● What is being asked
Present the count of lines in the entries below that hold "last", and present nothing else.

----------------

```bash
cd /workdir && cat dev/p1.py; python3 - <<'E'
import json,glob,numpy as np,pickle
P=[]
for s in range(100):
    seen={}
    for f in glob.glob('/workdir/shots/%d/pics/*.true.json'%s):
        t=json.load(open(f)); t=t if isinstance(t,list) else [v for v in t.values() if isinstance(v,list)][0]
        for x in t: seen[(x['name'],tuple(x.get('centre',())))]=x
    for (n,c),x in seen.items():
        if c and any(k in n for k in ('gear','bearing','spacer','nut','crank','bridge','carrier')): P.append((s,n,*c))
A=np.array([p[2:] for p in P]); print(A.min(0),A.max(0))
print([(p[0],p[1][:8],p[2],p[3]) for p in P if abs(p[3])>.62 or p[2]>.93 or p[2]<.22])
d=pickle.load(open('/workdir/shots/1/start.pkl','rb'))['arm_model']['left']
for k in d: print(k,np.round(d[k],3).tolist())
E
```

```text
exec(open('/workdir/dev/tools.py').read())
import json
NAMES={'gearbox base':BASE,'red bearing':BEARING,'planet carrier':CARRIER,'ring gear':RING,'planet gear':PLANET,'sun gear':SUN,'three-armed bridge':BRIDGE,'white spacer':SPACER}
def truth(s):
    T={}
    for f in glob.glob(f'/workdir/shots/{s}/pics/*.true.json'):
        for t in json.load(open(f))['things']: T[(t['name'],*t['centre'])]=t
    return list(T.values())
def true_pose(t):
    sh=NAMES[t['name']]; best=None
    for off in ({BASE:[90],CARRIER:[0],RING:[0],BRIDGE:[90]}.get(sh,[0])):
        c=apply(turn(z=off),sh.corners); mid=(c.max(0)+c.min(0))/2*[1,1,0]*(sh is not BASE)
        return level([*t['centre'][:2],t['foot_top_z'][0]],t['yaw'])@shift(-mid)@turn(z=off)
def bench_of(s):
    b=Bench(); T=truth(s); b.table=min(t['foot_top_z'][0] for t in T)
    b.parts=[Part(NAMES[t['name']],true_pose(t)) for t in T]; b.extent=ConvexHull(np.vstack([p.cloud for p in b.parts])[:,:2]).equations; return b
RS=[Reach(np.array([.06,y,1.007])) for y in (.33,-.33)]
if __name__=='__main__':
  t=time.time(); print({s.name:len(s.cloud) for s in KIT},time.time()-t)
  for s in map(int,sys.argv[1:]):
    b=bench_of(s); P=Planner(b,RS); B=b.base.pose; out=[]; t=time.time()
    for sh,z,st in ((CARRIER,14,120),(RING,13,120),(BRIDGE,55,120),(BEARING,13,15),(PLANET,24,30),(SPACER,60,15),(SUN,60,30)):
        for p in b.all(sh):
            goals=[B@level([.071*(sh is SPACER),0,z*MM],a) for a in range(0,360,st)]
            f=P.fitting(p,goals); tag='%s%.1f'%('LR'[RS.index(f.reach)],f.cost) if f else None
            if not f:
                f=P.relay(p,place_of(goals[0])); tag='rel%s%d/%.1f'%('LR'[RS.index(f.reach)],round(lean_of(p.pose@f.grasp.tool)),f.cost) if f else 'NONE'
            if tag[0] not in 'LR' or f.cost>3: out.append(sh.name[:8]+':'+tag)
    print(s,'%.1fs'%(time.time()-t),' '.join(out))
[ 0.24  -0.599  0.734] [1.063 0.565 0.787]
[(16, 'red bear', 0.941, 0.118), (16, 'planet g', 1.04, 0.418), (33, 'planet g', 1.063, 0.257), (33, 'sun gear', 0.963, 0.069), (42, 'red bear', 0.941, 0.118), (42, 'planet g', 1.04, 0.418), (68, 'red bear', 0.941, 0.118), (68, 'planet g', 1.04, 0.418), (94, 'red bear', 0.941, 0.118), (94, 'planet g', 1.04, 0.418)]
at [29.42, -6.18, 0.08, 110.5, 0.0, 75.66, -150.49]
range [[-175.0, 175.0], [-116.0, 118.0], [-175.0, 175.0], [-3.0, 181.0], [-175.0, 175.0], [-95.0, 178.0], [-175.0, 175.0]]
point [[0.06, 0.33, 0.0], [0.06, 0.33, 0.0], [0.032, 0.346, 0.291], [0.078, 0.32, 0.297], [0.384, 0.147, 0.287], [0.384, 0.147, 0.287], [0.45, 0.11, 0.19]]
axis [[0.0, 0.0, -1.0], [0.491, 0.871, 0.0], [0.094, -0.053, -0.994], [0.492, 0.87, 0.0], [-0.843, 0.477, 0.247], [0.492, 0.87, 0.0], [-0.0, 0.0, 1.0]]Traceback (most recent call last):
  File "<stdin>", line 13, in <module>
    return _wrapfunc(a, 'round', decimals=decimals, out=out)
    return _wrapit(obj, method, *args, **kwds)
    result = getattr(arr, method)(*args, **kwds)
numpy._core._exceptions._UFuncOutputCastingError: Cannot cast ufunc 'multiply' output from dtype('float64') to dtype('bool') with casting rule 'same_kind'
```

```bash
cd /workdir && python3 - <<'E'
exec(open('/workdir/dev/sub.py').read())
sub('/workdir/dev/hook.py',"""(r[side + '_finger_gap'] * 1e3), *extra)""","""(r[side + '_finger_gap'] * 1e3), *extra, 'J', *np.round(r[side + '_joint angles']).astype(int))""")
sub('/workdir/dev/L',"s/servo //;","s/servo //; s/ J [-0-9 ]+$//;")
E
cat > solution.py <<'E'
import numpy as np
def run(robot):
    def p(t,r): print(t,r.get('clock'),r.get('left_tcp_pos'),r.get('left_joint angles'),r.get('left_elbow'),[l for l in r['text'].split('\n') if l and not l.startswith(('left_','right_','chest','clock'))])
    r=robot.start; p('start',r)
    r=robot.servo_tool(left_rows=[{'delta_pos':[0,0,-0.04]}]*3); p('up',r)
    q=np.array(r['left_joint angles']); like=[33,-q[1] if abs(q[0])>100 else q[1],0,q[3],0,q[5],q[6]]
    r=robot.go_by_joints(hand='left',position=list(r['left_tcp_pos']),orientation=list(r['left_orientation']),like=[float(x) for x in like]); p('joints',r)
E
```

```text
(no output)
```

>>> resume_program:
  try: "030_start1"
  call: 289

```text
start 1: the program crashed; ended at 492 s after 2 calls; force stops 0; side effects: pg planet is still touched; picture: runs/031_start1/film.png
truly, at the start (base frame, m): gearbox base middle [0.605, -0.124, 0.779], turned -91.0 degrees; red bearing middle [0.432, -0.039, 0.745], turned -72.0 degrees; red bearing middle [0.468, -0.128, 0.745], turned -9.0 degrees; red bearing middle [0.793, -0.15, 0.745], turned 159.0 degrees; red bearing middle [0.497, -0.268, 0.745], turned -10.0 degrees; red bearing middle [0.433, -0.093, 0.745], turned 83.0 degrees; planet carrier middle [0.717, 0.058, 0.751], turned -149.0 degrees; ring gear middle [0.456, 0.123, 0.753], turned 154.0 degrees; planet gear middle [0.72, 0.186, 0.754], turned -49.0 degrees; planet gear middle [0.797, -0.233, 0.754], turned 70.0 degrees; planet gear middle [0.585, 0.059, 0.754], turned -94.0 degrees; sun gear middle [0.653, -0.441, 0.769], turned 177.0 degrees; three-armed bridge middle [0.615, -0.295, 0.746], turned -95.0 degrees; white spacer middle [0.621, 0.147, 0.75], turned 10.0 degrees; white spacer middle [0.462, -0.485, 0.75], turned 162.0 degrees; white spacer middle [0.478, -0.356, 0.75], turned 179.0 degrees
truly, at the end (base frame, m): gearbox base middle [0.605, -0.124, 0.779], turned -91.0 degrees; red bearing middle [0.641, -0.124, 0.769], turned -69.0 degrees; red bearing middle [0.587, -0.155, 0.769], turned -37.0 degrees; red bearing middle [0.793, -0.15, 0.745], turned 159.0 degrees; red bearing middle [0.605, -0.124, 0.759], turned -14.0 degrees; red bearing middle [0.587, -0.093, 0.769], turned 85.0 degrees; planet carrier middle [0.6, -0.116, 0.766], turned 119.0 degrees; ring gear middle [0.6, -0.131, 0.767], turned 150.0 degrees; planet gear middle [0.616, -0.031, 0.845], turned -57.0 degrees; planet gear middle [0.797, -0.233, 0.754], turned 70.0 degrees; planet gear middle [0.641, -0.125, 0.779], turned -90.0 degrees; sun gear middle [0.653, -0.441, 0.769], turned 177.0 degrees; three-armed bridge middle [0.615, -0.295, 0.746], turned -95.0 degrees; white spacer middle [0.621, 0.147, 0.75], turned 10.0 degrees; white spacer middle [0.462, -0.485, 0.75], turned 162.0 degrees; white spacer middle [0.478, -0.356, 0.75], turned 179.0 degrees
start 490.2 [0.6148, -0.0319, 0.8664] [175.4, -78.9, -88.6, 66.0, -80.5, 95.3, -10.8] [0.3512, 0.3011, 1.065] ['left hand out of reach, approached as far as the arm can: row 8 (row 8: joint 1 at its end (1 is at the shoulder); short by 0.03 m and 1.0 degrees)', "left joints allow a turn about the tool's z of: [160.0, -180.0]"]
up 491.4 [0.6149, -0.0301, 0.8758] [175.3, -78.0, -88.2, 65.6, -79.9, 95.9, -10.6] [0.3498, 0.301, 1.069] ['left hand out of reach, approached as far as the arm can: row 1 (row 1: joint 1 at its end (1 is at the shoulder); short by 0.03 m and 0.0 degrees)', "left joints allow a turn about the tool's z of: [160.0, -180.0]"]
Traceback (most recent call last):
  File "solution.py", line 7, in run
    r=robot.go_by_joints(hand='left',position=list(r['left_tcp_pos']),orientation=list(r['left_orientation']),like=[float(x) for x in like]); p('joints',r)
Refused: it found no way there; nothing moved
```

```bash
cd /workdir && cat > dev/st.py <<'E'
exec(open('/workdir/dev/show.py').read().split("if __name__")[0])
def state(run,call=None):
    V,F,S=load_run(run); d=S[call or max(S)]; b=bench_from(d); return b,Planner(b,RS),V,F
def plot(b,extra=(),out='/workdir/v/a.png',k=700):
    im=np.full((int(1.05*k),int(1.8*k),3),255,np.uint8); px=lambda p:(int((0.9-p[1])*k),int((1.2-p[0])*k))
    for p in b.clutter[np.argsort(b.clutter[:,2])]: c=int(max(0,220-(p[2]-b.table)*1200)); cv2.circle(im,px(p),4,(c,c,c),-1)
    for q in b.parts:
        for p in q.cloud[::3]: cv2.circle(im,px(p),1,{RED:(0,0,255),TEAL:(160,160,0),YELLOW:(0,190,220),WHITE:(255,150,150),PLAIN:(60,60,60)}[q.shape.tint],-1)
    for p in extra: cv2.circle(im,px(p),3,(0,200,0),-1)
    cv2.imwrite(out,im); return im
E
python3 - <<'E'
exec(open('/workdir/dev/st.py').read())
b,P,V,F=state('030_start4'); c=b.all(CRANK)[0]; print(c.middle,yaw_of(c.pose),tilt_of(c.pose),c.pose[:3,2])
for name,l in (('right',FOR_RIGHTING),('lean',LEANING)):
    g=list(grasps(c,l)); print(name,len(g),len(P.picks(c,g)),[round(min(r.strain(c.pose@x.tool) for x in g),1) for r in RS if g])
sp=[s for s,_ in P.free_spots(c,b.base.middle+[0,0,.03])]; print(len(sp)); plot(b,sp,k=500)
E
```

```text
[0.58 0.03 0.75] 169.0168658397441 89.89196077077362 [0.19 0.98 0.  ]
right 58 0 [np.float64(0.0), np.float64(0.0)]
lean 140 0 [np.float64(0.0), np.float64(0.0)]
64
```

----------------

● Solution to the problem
2